In the original version, hot smoked salmon, which is typically cut thicker, then fully cooked, resulting in a firmer fish with an intense smokiness, was used. However, readily available thin-sliced smoked salmon (which is actually cold smoked and more delicate in flavor) works well. For this dish, pieces of salmon are combined with grapefruit segments, thinly sliced fennel and crisp mixed greens, all of which are tossed in a refreshing lemon vinaigrette.

The dressing can be prepared a day ahead, and the salmon, grapefruit and fennel readied several hours in advance, so at serving time only a quick assembly is necessary. This colorful salad would make a fine beginning for a dinner, or it could be paired with a light soup for lunch or supper. You could even serve it as a side to an egg dish for brunch. It's hard to believe that airplane fare was such a source of inspiration!

Winter Salad of Smoked Salmon, Red Grapefruit and Fennel

Serves 4

1 tablespoon freshly squeezed lemon juice

1/2 teaspoon Dijon mustard

1/2 teaspoon Kosher salt plus more if needed

3 tablespoons olive oil

2 medium red grapefruits

1 medium fennel bulb

4 ounces smoked salmon, hot smoked if available (see note)

4 cups mixed greens, cleaned and dried

Freshly ground black pepper

For dressing, place lemon juice, mustard and salt in a large mixing bowl and whisk well to combine. Whisk in olive oil.

With a sharp knife, cut a thick slice from each end of a grapefruit. Stand the grapefruit upright on a cutting board and, starting at the top, slice downwards following the contour of the fruit, cutting away all of the skin and all of the white pith beneath. Repeat with other grapefruit. Cut between membranes to remove the grapefruit segments, discarding any seeds, then place fruit in a medium nonreactive bowl. Toss gently with 1 tablespoon of the dressing.
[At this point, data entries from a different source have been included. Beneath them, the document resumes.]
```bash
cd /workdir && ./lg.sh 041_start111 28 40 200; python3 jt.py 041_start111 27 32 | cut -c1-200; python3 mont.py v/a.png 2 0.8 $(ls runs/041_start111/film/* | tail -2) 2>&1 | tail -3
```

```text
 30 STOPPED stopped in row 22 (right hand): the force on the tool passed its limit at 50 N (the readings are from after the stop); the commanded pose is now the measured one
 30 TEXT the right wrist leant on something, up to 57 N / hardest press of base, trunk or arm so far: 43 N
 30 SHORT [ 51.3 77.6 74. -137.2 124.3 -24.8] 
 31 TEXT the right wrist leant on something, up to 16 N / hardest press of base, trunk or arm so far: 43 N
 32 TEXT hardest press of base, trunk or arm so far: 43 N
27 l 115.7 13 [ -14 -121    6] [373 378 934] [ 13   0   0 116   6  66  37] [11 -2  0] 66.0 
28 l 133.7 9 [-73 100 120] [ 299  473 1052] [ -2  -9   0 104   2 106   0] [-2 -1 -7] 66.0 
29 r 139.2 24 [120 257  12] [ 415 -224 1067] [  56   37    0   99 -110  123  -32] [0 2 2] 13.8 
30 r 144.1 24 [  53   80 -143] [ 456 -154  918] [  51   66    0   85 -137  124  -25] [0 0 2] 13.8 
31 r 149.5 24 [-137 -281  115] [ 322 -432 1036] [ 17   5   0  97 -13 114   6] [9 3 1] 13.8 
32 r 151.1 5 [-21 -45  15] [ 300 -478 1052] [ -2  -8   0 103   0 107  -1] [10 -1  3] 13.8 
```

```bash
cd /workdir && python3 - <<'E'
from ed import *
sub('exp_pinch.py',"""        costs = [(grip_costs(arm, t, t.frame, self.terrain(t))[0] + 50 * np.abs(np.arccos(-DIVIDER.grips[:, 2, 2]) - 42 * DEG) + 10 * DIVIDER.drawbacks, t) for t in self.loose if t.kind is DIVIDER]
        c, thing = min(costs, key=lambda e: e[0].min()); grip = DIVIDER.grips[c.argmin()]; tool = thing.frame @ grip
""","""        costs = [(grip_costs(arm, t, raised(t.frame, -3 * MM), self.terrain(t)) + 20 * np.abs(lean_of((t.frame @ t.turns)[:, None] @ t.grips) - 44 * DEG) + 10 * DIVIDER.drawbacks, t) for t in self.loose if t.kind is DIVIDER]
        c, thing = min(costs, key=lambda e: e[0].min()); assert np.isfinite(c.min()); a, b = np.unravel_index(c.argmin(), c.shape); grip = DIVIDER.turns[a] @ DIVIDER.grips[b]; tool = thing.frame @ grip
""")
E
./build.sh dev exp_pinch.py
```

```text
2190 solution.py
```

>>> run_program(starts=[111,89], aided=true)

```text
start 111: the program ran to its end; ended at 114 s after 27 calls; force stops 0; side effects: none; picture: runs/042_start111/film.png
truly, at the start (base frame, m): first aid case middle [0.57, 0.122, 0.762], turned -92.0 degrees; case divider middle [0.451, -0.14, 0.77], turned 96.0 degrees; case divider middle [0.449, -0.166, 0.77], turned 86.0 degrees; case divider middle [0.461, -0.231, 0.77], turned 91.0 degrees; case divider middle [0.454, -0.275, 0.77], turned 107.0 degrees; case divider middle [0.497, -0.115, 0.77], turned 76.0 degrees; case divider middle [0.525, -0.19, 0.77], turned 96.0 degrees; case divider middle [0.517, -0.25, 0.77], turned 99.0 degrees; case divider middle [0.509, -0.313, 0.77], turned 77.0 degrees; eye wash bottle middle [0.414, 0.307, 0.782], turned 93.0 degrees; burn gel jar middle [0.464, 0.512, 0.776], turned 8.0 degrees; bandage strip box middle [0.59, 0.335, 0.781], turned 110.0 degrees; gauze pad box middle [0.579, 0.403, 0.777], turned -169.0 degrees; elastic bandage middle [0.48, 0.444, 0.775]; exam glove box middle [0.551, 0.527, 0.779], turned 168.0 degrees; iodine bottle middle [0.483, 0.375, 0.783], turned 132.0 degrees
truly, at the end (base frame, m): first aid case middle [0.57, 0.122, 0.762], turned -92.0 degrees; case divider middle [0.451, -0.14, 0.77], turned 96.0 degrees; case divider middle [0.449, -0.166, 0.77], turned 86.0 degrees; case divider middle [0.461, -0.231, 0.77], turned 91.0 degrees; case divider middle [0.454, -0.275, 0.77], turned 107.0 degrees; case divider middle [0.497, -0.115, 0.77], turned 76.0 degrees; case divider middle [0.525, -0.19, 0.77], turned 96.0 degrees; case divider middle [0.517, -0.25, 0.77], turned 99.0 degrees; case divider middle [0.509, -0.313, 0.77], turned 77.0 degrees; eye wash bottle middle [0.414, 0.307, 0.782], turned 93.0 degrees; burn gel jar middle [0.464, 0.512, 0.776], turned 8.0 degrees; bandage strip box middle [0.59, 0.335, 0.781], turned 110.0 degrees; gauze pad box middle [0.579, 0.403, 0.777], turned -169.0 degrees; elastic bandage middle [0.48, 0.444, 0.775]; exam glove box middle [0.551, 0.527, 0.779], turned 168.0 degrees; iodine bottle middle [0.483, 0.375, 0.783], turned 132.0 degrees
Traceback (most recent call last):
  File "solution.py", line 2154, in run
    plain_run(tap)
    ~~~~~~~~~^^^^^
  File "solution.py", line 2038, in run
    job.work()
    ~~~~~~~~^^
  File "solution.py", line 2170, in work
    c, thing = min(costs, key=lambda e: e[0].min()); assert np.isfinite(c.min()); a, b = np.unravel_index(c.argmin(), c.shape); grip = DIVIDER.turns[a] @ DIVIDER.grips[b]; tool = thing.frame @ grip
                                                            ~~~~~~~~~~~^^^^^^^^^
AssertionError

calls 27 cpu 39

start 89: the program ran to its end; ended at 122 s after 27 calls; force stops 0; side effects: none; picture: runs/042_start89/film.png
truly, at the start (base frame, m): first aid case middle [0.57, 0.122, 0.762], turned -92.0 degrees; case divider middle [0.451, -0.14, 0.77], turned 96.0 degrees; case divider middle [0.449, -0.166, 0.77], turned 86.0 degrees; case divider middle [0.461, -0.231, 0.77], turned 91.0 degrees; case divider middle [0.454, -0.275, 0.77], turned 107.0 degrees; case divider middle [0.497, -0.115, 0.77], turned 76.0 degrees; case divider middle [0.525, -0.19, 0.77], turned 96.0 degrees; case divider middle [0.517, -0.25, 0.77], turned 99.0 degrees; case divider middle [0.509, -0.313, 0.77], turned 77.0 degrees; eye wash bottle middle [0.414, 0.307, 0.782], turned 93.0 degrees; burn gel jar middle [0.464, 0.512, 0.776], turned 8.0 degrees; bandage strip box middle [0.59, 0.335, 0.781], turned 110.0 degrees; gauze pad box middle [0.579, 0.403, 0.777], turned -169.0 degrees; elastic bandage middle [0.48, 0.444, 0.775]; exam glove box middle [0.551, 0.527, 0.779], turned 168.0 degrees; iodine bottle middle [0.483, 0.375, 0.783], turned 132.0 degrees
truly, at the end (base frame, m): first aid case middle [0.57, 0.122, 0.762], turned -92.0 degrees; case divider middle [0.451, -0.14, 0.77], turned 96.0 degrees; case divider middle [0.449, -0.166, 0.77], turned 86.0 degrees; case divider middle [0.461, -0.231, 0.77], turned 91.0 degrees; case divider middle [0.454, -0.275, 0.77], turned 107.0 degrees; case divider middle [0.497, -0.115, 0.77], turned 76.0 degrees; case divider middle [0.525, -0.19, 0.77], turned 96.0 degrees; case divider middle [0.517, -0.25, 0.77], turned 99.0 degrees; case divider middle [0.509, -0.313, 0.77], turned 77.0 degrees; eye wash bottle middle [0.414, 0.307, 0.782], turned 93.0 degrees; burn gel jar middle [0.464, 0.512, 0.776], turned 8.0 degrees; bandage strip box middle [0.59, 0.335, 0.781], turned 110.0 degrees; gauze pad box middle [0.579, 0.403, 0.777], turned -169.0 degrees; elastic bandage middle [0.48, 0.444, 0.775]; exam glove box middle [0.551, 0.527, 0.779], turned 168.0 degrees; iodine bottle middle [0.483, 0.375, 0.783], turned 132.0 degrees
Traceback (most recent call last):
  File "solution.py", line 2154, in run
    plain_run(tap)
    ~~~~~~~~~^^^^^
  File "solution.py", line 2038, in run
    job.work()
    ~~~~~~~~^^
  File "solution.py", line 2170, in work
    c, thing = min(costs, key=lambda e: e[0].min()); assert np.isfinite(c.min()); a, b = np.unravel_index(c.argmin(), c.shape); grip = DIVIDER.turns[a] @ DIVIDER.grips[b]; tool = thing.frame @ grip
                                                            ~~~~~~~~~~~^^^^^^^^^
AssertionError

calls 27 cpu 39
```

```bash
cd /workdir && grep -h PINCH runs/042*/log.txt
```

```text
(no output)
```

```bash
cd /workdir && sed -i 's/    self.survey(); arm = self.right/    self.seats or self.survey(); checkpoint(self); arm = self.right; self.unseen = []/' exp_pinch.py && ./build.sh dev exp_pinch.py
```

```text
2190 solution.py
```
Cut off and reserve the stalks with lacy fronds from the fennel bulb. Then halve bulb lengthwise and cut out and discard the tough triangular cores from each half. Cut each half lengthwise into very thin julienned strips and place them in the bowl with the dressing.

If using hot smoked salmon, break into 1-inch pieces. If using regular smoked salmon, cut into julienne strips about 1/2 inch wide by 2 inches long. Add to bowl with fennel.

Add the mixed greens to the bowl with fennel and salmon, and then toss to coat lightly with dressing. Season with salt and pepper. Mound salad on four salad plates and garnish each with some grapefruit segments and, if desired, with a fennel frond.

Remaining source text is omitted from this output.